Wellington accusé d'inaction face à l'extinction du dauphin le plus rare de la planète

Par Memophis

Le Maui est le dauphin le plus rare de la planète. Il ne reste plus que 55 cétacés adultes de cette espèce qui vit uniquement au large de l'île du Nord de la Nouvelle-Zélande. Et les défenseurs de la vie sauvage pressent Wellington d'agir enfin pour éviter qu'il disparaisse à jamais. 
De petite taille (1,7 mètre au maximum), gris et blanc, le dauphin Maui tient son nom d'un demi-dieu polynésien. Au vu du nombre réduit de survivants, les experts estiment probable son extinction d'ici 2030 si aucune mesure d'urgence n'est prise. Il n'a été observé que dans les eaux peu profondes en bordure de la côte occidentale de l'île du Nord. 
Et cinq de ces cétacés sont tués tous les ans par les pêcheurs, lors de prises accidentelles, explique Liz Slooten, professeur de zoologie à l'Université d'Otago, citant un rapport d'experts commandité par le gouvernement. 
"Ces dauphins sont au bord de l'extinction. Si on ne fait pas quelque chose tout de suite, jamais ils ne survivront", prévient-elle. 
Selon Wellington, les filets maillants, ces filets de nylon fixés verticalement et laissés dans l'eau pendant de longues périodes, sont la principale cause de disparition des dauphins. 
Les associations écologiques pointent du doigt l'exploitation minière des fonds sous-marins, y compris la surveillance sismique. 
L'an dernier, quelques restrictions ont été prises en matière de filets maillants et de pêche au chalut, dans la zone de vie des dauphins Maui. Mais le gouvernement a refusé de les interdire complètement, comme le recommandait la Commission baleinière internationale (CBI). 
Il a préféré ouvrir une enquête pour la mise en place d'un programme de sauvegarde, qui doit évaluer les risques pour les dauphins et ceux encourus par "les communautés de pêcheurs si la pêche est interdite". 
L'enquête a pris fin en novembre mais rien n'a été annoncé et le gouvernement est accusé d'immobilisme par les écologistes. 
"Immobilisme" 
"Le temps est un facteur essentiel avec des populations aussi basses, leur nombre peut chuter d'un coup", s'inquiète Karli Thomas, membre de Greenpeace. "Nous craignons que le gouvernement fasse trainer les choses jusqu'à un point de non-retour.
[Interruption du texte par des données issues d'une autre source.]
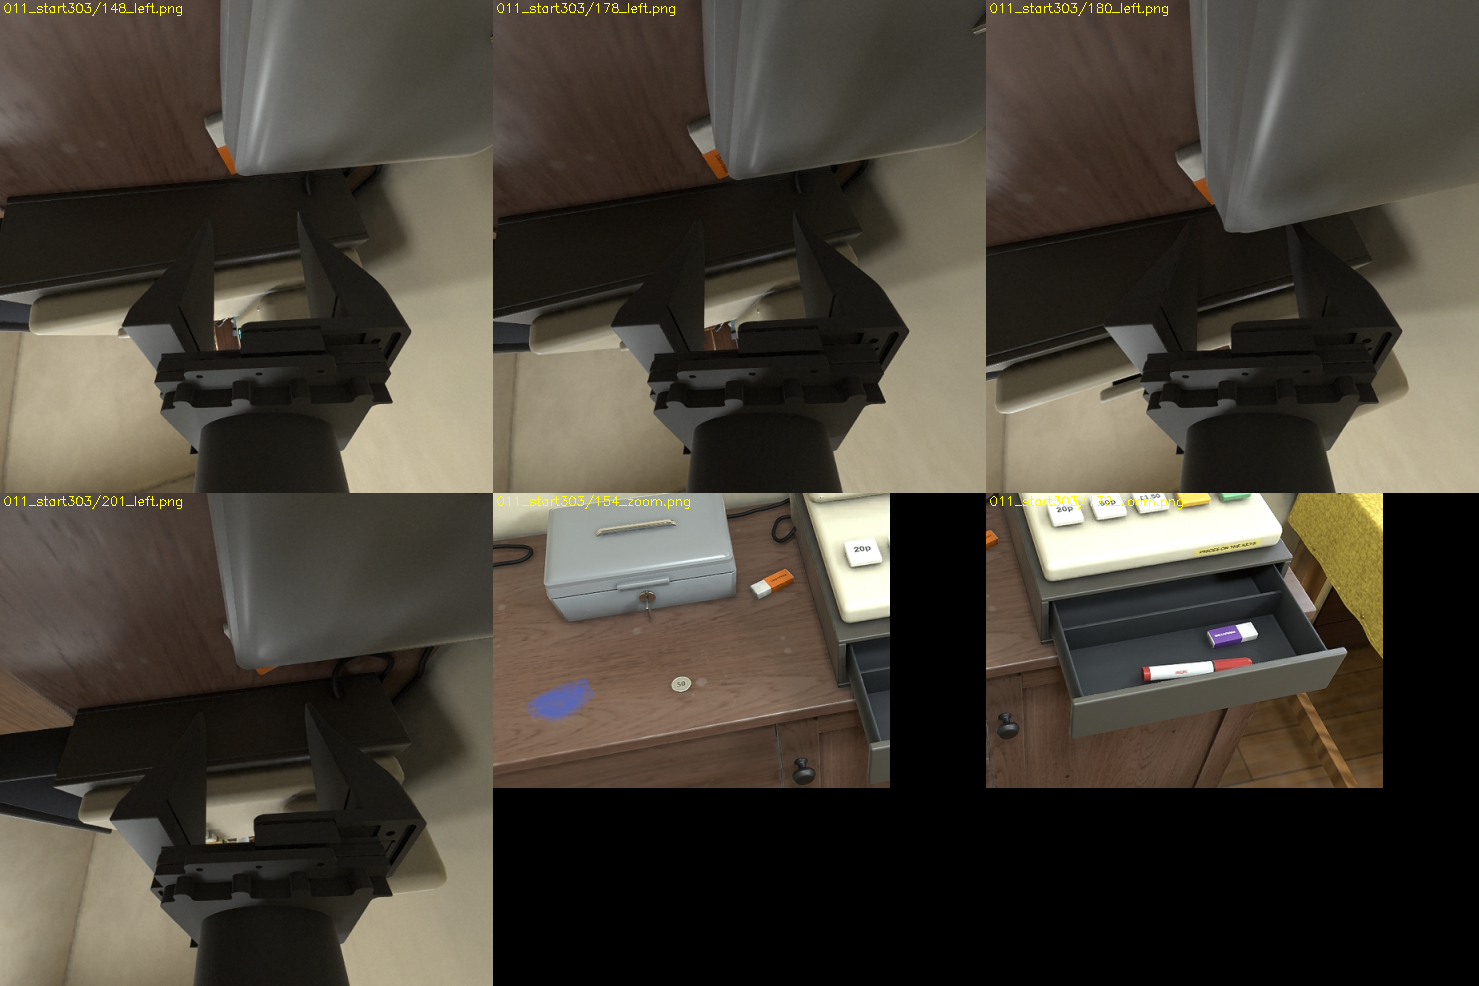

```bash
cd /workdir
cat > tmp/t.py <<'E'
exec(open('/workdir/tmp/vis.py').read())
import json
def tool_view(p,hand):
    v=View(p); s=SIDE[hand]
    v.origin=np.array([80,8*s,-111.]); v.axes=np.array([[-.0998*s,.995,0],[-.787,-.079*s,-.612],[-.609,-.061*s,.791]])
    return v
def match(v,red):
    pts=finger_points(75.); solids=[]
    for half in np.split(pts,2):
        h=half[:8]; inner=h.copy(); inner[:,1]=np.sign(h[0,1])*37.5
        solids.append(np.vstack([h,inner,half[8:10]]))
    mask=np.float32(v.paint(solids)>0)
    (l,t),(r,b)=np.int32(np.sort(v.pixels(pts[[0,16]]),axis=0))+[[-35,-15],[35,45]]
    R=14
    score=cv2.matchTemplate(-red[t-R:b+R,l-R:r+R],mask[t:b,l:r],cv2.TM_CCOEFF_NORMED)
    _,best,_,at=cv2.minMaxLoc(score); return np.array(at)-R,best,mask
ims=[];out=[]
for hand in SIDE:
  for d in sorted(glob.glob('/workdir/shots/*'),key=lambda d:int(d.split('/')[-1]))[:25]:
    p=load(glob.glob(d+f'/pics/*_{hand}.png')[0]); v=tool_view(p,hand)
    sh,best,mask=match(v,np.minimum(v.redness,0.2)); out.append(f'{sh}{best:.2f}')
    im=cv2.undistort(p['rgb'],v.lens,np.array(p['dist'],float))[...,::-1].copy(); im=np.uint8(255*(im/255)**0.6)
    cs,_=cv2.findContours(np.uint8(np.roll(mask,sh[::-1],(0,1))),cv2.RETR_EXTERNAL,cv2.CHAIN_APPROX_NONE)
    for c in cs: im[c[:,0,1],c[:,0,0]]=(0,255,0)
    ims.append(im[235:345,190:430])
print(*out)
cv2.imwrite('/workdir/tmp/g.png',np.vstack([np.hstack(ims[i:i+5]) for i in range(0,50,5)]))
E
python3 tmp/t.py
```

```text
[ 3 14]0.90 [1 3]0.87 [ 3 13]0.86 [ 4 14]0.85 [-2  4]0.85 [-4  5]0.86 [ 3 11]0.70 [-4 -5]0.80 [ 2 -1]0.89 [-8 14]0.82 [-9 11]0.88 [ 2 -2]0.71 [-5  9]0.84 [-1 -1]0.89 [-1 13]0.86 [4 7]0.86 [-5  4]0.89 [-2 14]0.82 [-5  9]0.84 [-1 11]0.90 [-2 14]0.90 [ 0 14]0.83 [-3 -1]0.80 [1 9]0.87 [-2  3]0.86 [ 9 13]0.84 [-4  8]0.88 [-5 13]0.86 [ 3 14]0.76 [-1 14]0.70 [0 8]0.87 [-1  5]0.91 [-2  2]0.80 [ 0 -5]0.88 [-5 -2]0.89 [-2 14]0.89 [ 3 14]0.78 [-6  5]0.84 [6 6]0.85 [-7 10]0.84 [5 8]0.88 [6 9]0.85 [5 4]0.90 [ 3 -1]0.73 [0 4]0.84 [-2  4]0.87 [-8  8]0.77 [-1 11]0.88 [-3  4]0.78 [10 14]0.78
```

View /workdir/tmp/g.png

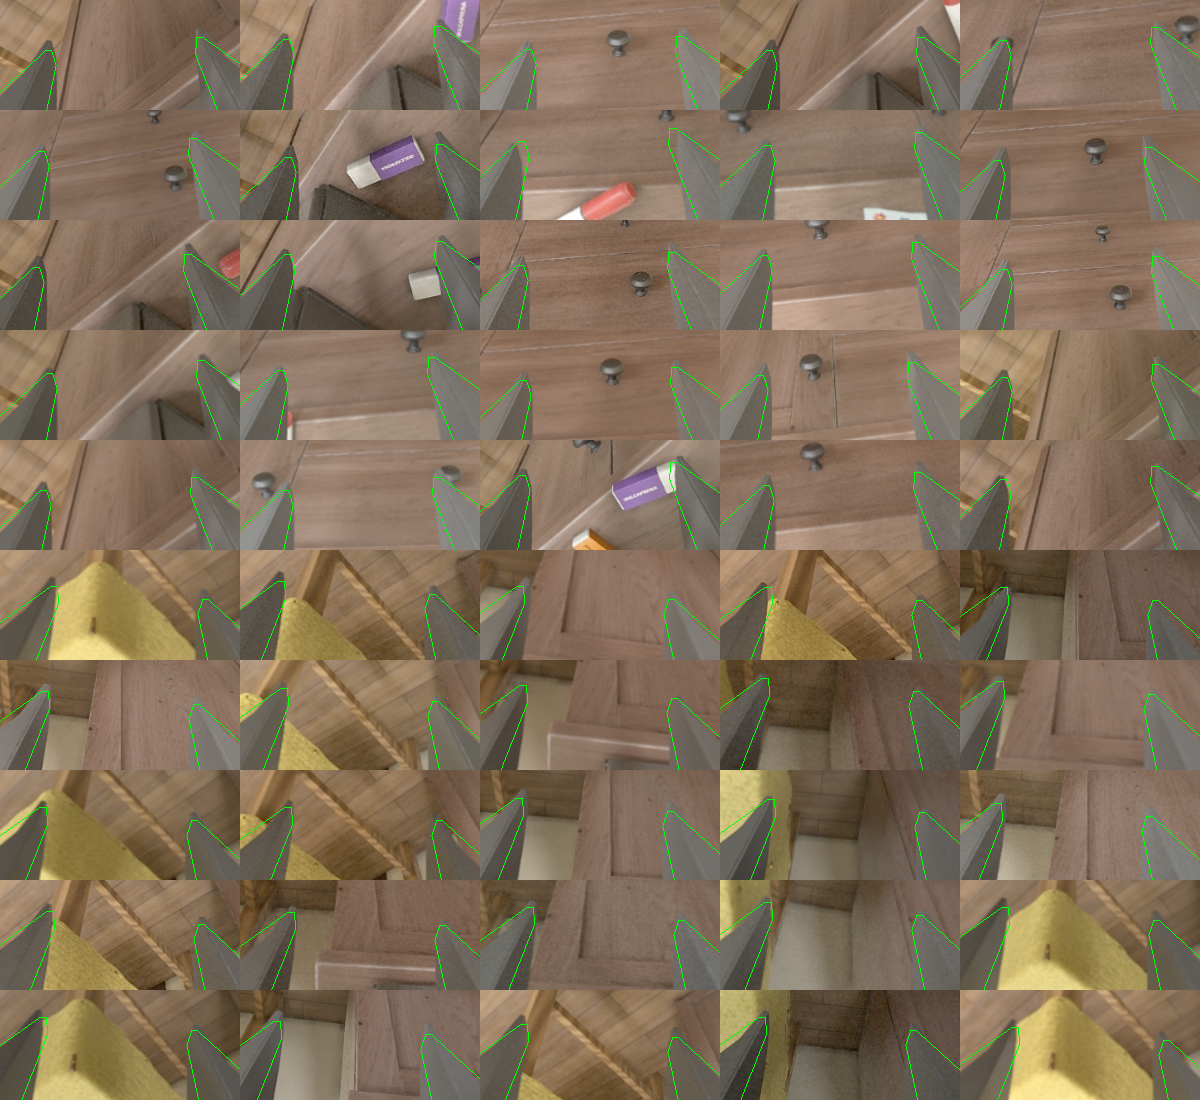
Attendre qu'on n'en parle plus, faute de survivant, n'est pas une solution". 
Le Maui est à l'ordre du jour de la réunion du comité scientifique de la CBI, qui se tient actuellement et jusqu'au 15 juin à Jeju, en Corée du Sud. 
Sur la côte de l'île nord néo-zélandaise, les pêcheurs démentent être la cause de la disparition du mammifère marin. Ils se voient comme le bouc émissaire des défenseurs de l'environnement. 
En 25 ans, il n'y a eu qu'un seul dauphin Maui pêché par accident, assure Keith Mawson, un représentant de l'industrie de la pêche de cette région. Et encore, il s'agissait sans doute d'un cousin du Maui, le dauphin Hector, assure-t-il. 
C'est son industrie qui est menacée de disparaître si les restrictions à la pêche se multiplient, alors que sont ignorées d'autres causes potentielles de la mort prématurée des cétacés, telles que la toxoplasmose des dauphins, déclare ce propriétaire d'une usine de transformation de poissons. 
"Vous pouvez éliminer tous les droits de pêche le long de la côte ouest, ça ne garantira pas la survie du dauphin", ajoute-t-il. 
L'affaire du dauphin Maui nuit à l'image de la Nouvelle-Zélande, réputée pour sa nature sauvage et intacte. Le pays, qui vante ses paysages "100% purs" dans les campagnes touristiques à travers le monde, doit agir rapidement, estime la Société pour les mammifères marins. 
"Les gens viennent ici parce qu'ils savent que nous sommes respectueux de la nature, c'est l'image que nous cherchons à promouvoir", rappelle Phil McCabe, qui possède une agence de tourisme. 
"Si on commence à sacrifier des espèces pour quelques dollars, il ne faudra pas longtemps pour que le monde s'en aperçoive", déclare l'homme, également fondateur d'un organisme de défense de la nature et de lutte contre l'exploitation minière sous-marine. 
L'inaction de Wellington risque de lui valoir une image d'hypocrite, renchérit Liz Slooten, la zoologue de l'université d'Otago. "Les Japonais n'ont pas manqué de noter que nous les critiquons pour la pêche à la baleine, quand il en reste beaucoup de par le monde, mais nous ne bougeons pas le petit doigt pour sauver nos propres dauphins de l'extinction".